Book Synopsis British Children's Literature and Material Culture by : Jane Suzanne Carroll
Download or read book British Children's Literature and Material Culture written by Jane Suzanne Carroll and published by Bloomsbury Publishing. This book was released on 2021-10-21 with total page 208 pages. Available in PDF, EPUB and Kindle. Book excerpt: The 'golden age' of children's literature in the late 19th and early 20th century coincided with a boom in the production and trade of commodities. The first book-length study to situate children's literature within the consumer culture of this period, British Children's Literature and Material Culture explores the intersection of children's books, consumerism and the representation of commodities within British children's literature. In tracing the role of objects in key texts from the turn of the century, Jane Suzanne Carroll uncovers the connections between these fictional objects and the real objects that child consumers bought, used, cherished, broke, and threw away.
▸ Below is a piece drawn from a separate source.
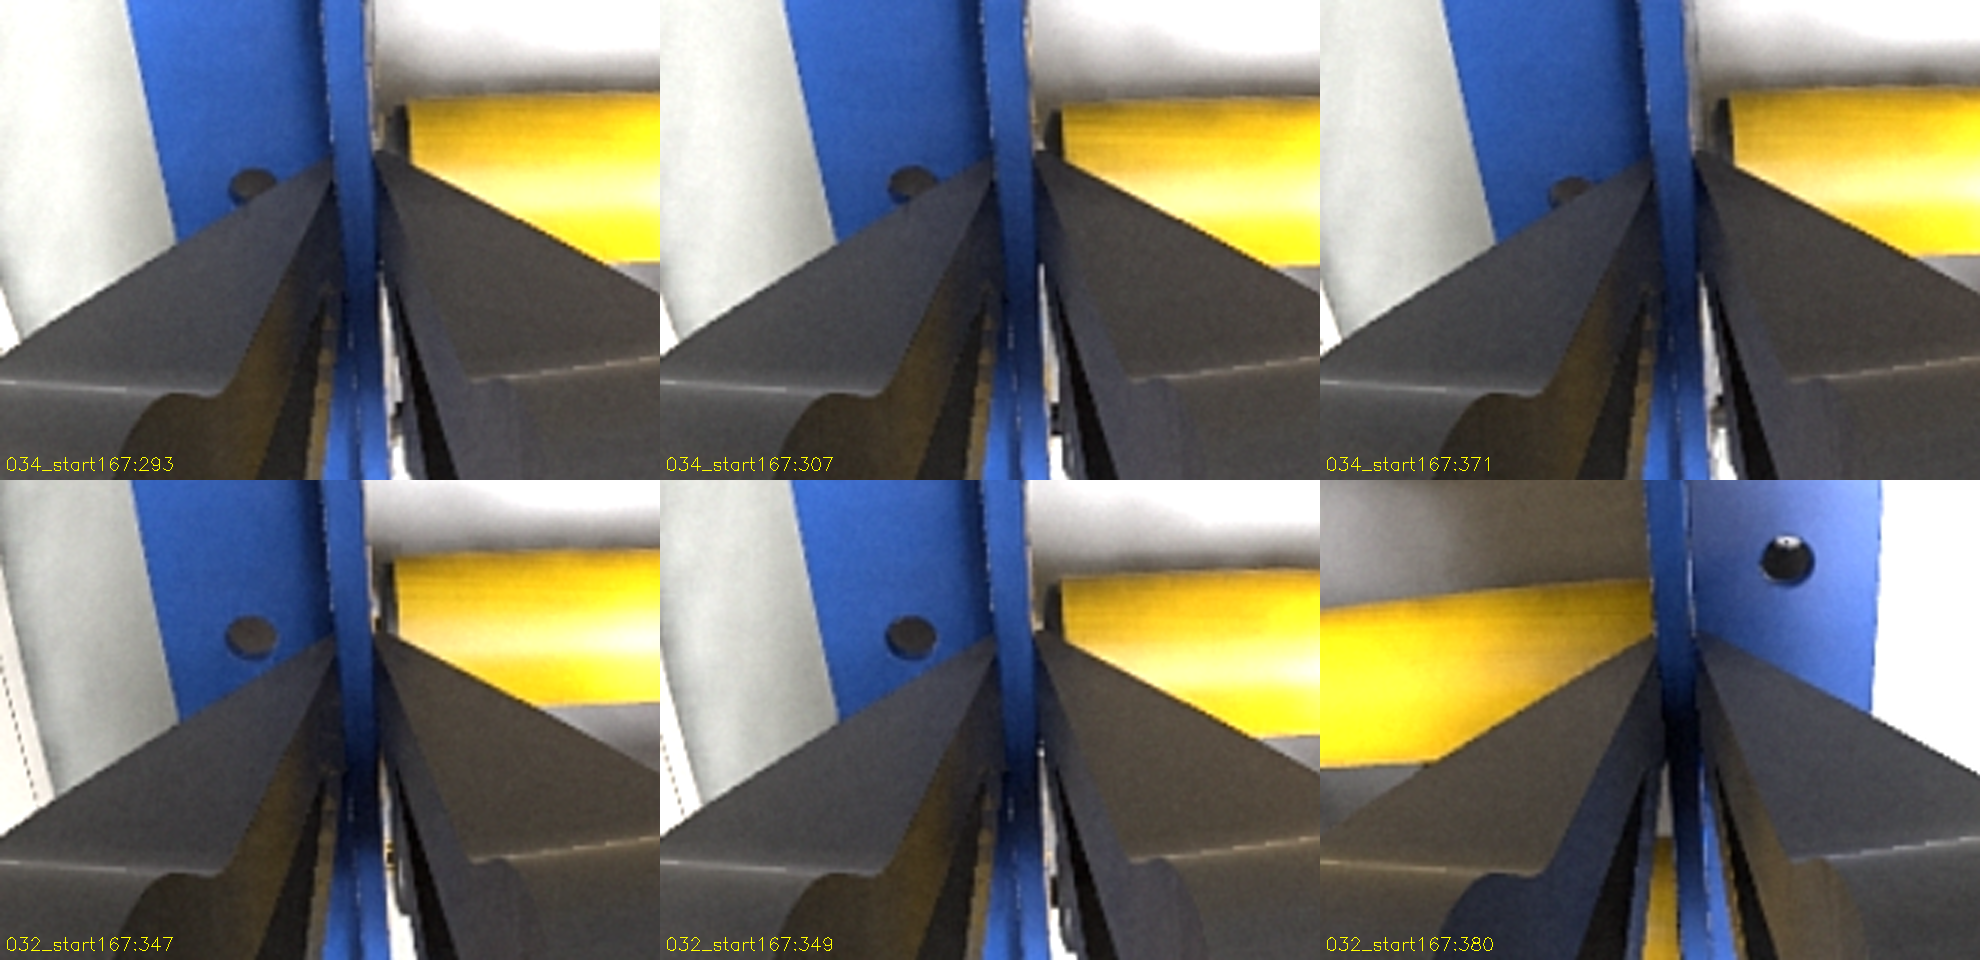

Beginning with the Great Exhibition of 1851, this book takes stock of the changing attitudes towards consumer culture – a movement from celebration to suspicion – to demonstrate that children's literature was a key consumer product, one that influenced young people's views of and relationships with other kinds of commodities. Drawing on a wide spectrum of well-known and less familiar texts from Britain, this book examines works from Lewis Carroll's Through the Looking Glass, and What Alice Found There and E. Nesbit's Five Children & It to Christina Rossetti's Speaking Likenesses and Mary Louisa Molesworth's The Cuckoo Clock. Placing children's fiction alongside historical documents, shop catalogues, lost property records, and advertisements, Carroll provides fresh critical insight into children's relationships with material culture and reveals that even the most fantastic texts had roots in the ordinary, everyday things.